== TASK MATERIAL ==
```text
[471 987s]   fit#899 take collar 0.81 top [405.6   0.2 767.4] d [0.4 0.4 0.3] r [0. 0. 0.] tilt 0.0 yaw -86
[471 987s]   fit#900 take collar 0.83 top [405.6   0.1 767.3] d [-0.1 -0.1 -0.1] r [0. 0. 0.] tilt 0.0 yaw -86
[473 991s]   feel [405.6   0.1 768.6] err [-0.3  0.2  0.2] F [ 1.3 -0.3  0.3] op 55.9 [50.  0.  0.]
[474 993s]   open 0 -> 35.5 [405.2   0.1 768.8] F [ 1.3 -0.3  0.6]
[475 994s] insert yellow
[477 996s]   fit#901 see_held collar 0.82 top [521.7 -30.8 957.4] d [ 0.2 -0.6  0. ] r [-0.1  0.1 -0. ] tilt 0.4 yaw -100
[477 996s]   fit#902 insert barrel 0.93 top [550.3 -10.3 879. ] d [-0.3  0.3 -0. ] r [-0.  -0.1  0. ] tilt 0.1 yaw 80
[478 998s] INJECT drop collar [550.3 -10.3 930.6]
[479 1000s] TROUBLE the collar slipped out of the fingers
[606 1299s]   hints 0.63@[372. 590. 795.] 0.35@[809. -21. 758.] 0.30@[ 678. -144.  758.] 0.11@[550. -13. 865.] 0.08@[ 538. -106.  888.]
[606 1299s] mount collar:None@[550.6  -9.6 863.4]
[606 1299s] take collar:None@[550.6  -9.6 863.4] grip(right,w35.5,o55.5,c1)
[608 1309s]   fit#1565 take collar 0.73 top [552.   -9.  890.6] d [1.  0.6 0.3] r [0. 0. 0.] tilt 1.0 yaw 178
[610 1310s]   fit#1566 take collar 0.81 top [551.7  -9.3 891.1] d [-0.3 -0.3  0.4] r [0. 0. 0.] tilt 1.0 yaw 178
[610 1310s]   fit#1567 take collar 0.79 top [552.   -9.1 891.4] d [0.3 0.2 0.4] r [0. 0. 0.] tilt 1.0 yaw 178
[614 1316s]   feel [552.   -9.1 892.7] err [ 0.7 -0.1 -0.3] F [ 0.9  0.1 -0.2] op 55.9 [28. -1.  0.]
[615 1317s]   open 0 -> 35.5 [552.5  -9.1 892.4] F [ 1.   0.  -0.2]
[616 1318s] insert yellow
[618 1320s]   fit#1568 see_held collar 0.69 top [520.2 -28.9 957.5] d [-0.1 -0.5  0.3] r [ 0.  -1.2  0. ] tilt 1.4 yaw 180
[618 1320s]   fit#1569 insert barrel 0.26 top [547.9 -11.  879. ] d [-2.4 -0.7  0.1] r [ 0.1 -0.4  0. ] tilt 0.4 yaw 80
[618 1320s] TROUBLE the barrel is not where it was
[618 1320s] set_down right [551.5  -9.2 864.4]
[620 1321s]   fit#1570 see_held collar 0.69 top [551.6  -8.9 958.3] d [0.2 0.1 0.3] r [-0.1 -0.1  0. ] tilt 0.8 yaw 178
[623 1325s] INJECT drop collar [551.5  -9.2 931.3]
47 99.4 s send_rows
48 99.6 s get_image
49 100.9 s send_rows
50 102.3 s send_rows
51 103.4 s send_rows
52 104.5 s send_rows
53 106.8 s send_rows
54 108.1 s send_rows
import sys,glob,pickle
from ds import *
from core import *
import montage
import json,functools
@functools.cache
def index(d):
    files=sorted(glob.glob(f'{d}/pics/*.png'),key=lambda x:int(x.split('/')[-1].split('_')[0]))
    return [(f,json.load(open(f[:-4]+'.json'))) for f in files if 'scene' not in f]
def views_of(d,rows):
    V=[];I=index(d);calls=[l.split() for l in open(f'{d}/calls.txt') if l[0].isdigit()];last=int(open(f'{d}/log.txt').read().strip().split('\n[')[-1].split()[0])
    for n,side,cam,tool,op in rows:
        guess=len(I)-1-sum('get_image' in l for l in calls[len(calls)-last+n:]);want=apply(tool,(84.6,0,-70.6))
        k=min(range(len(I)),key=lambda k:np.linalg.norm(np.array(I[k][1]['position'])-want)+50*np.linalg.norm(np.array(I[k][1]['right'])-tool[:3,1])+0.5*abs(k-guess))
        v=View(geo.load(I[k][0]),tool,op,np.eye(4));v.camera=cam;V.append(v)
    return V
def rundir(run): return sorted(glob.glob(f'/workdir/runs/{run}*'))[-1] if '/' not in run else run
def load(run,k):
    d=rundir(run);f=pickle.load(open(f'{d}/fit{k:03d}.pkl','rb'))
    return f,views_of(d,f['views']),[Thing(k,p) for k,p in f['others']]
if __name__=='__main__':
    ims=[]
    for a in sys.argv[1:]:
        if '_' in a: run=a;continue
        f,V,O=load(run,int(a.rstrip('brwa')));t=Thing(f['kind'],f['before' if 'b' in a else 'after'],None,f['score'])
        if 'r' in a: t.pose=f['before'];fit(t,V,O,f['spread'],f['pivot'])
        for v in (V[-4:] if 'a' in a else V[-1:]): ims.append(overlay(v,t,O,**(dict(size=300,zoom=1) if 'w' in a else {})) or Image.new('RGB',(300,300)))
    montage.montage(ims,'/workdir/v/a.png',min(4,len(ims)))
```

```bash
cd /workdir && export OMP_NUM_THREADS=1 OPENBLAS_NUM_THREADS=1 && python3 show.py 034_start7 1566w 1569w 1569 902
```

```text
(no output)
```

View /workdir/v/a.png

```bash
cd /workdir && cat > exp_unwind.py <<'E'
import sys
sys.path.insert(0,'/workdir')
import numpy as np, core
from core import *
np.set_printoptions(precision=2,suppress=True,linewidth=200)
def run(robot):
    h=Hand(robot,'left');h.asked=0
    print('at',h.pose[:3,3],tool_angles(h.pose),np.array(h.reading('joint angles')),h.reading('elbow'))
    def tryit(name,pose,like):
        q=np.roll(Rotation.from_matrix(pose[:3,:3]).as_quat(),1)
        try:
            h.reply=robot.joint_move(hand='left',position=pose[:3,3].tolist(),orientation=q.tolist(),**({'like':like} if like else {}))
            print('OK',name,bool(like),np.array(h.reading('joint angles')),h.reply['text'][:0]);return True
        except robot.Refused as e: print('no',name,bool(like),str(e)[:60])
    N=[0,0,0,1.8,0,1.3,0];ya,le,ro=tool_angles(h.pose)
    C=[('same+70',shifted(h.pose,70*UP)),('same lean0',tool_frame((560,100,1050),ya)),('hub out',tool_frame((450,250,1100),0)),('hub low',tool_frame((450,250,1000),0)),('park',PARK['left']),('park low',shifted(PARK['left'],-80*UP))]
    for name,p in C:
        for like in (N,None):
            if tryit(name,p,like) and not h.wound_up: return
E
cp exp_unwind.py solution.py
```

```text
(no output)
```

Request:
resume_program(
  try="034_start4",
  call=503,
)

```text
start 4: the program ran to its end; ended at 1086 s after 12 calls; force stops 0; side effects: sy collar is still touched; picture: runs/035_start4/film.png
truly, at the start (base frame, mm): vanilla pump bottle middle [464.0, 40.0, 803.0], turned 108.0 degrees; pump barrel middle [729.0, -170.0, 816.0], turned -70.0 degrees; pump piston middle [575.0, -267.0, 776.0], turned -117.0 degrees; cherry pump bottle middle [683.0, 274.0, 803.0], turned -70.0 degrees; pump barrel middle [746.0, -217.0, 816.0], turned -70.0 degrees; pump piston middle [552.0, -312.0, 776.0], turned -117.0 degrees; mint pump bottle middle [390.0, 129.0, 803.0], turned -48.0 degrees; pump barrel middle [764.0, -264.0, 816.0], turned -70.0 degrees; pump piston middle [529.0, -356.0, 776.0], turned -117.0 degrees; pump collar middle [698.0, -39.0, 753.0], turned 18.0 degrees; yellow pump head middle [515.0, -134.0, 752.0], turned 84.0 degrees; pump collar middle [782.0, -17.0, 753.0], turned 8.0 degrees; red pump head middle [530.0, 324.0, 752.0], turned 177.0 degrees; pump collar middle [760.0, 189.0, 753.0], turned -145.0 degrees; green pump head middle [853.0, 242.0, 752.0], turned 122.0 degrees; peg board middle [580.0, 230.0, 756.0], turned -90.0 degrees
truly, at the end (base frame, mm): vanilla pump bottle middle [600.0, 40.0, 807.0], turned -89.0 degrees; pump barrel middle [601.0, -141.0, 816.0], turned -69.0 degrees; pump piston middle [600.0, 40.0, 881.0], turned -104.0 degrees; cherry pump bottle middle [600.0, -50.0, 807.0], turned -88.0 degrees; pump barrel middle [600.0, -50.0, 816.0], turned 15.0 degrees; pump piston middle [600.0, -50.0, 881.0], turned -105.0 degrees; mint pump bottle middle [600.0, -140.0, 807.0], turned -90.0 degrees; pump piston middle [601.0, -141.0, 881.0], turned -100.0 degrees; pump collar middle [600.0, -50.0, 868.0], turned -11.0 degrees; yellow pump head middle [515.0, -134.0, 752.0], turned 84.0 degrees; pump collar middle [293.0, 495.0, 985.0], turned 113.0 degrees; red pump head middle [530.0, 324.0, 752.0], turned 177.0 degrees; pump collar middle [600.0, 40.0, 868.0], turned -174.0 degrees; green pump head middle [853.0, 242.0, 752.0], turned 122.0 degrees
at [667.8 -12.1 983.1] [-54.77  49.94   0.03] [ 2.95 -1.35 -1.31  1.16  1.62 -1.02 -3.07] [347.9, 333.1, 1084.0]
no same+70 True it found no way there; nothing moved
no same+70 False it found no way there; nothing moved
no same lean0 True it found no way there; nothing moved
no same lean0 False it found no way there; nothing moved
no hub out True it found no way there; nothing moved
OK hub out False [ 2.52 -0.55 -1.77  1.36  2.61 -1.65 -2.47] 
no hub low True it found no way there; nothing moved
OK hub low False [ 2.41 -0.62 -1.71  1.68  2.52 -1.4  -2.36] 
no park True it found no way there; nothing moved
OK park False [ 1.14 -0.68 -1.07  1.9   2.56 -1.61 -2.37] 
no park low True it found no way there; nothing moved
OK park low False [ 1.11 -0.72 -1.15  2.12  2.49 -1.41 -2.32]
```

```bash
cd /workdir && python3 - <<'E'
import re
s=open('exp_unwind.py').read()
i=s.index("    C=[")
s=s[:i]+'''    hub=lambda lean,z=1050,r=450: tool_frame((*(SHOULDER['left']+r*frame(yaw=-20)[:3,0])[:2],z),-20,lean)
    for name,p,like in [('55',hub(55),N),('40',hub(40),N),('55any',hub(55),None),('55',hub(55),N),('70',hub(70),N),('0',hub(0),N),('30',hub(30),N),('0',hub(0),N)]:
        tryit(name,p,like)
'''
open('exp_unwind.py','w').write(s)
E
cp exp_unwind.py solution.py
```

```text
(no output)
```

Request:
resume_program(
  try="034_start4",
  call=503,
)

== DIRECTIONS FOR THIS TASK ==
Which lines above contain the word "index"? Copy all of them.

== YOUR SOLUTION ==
def index(d):
    V=[];I=index(d);calls=[l.split() for l in open(f'{d}/calls.txt') if l[0].isdigit()];last=int(open(f'{d}/log.txt').read().strip().split('\n[')[-1].split()[0])
i=s.index("    C=[")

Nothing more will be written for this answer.